A simple Description of a Telephone System

Understanding the fundamental concepts, operating characteristics, and terminology relating to your home telephone will enable you to obtain the most from it. Learning how a telephone system works is the best place to begin. 
The Pair
A telephone system uses only two wires, known as a pair, to place and receive calls. Ninety percent of the working operation of your telephone system deals with the pair and the connecting points where the wires travel to place and receive calls.
The telephone system is almost no more complicated than a child's tin can and string telephone.
To understand the actual working operation of your telephone system, you will need to know how the pair connects your telephone with another.
Telephone Cables
Telephone cables are pairs that are bound together; each telephone's pair is connected with other pairs through a cable network.
In order to keep track of each individual pair, the telephone company uses a standard color code for labeling. This method enables the company to assign and locate a pair at any point within the telephone cable network.
Basically, all telephone cables are alike even though their names vary according to their location. For example, cables placed on telephone poles are referred to as aerial telephone cables; cables placed underfround are called buried telephone cables; and cables that span between the central office and your home telephone are known as local-network telephone cable.
The Local Network
Each telephone system is a part of a local network. The local network consists of a permanent structure of telephone cables, switching equipment, and terminals that provide the fundamental link between your telephone and all others.

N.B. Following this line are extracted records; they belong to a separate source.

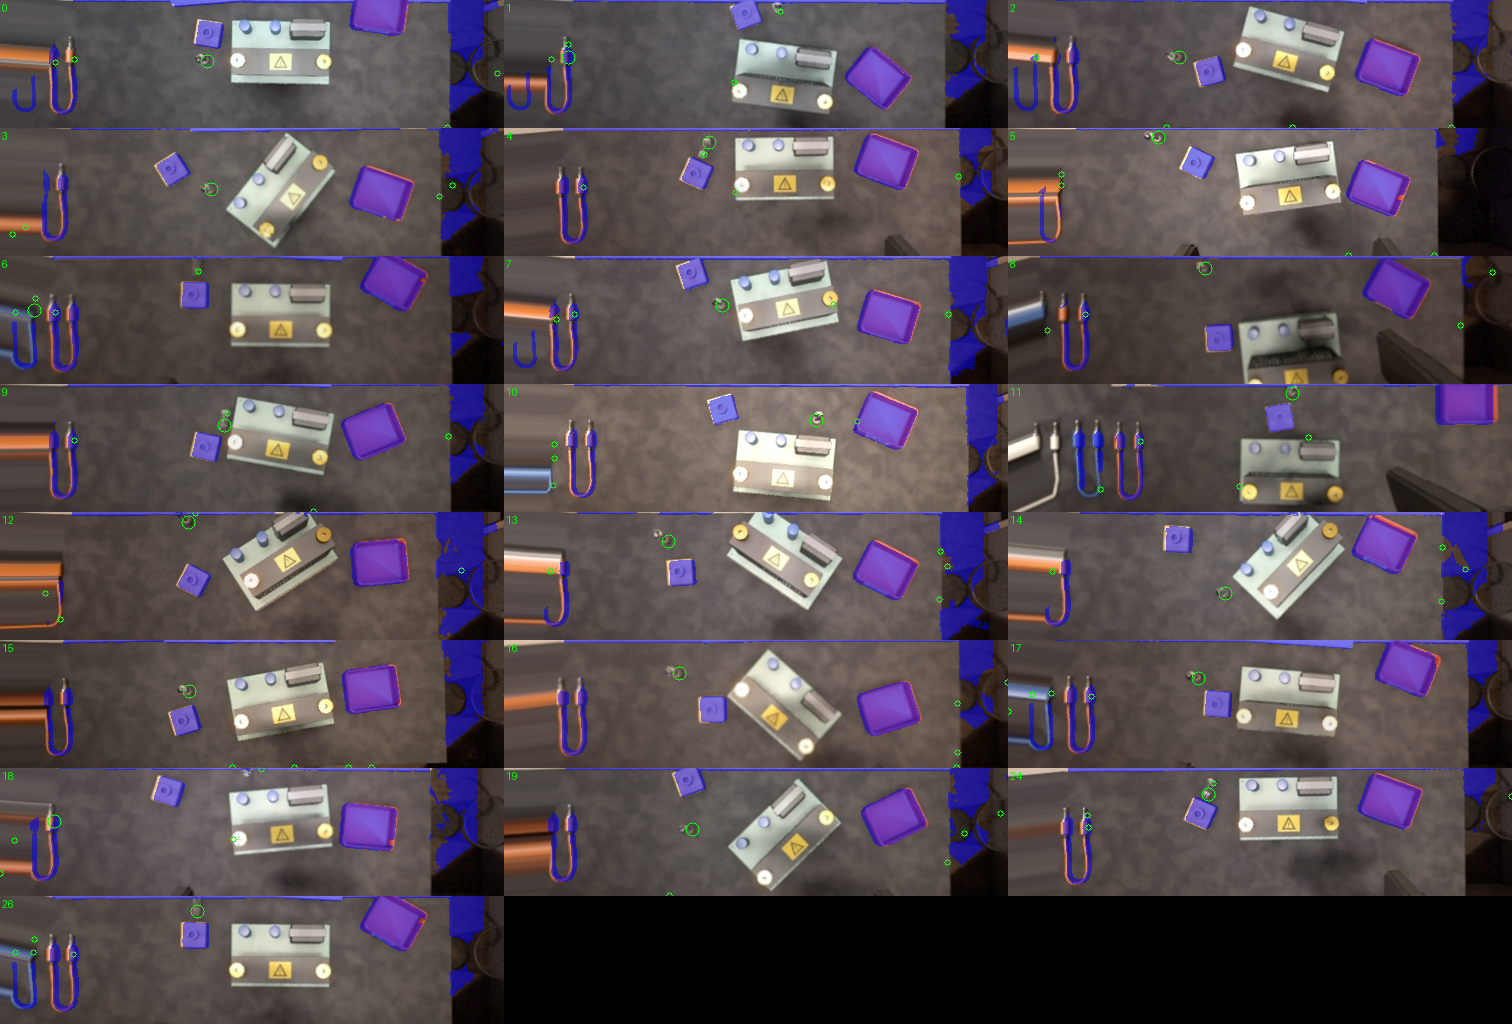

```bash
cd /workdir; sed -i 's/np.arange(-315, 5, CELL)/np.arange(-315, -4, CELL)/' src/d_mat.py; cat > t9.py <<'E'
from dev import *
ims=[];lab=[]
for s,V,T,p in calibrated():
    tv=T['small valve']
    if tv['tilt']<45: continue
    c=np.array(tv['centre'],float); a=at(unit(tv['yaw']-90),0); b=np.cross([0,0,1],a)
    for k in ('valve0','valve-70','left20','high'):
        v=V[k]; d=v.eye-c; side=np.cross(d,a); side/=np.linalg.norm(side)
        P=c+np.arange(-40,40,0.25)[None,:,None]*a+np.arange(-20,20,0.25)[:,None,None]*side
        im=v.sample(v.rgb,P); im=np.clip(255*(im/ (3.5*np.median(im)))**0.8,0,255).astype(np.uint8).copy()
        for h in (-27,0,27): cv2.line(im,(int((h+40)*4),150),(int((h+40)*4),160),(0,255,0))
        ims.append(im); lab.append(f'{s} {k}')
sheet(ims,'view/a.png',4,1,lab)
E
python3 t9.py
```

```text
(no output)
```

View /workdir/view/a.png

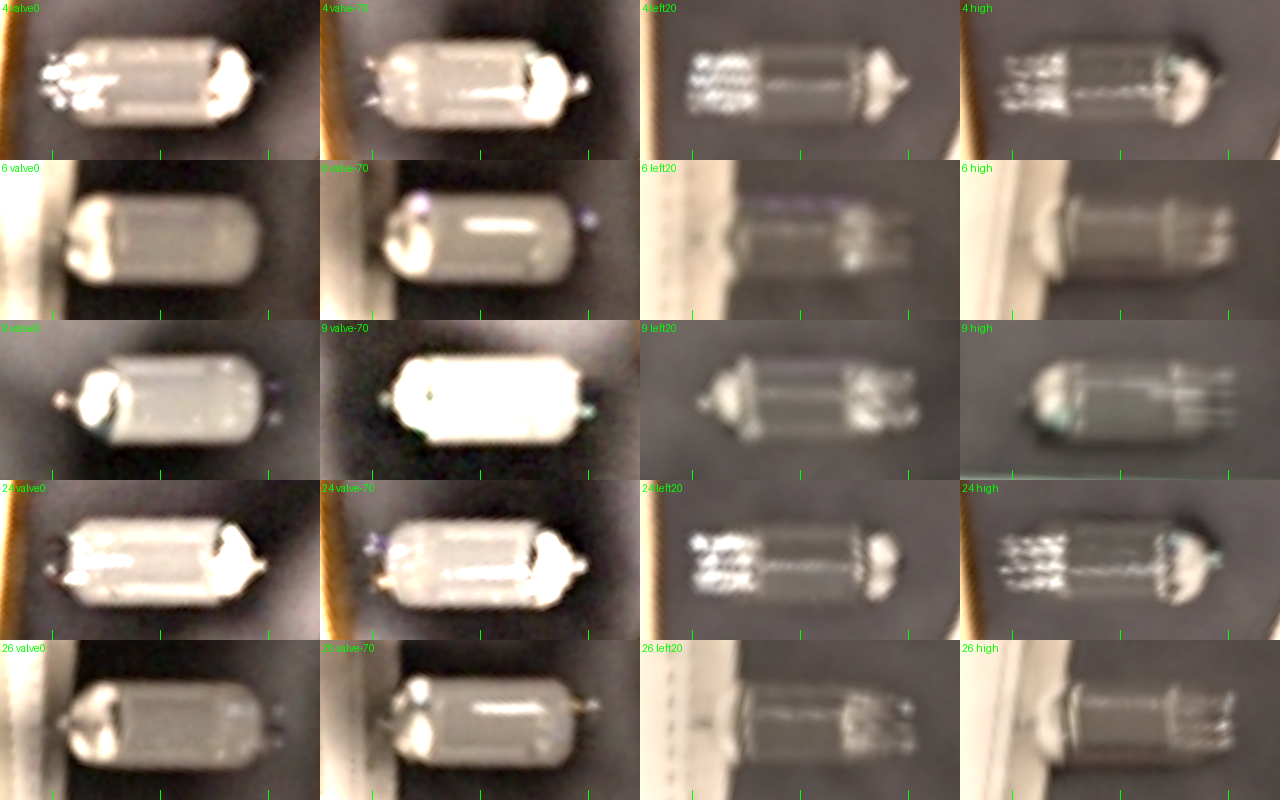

The quality of your telephone service is greatly affected by the quality of the local network operation.
The Central Office
The central office (C.O.) is at one end of the local network while your home telephone is at the other end.
As the originating location and nucleus of your telephone system, the central office is the most complex area of the local network, yet all the home telephone user really needs to know about the central office is what functions is provides to the telephone system.
Typical central office. Switching equipment at the central office directs your calk to their desired locations. Other equipment supplies the dial tone, the busy signal and the electrical current necessary for voice transmission. The ringing generator supplies the ring. Some service options depend on what types of supplemental equipment is installed at the central office.
The Cables
The telephone cable that connects one central office with another in a different local network is called trunk cable. 
Two or more cables often have to be spliced in order to increase a cable's length, change its direction, add a service or cross-connect terminal, or repair damage.
Service Terminals
The service terminal, located close to your home, is the final connecting point between the central office and your telephone. There are two types of service terminals; the type you have will depend on the type of home you live in.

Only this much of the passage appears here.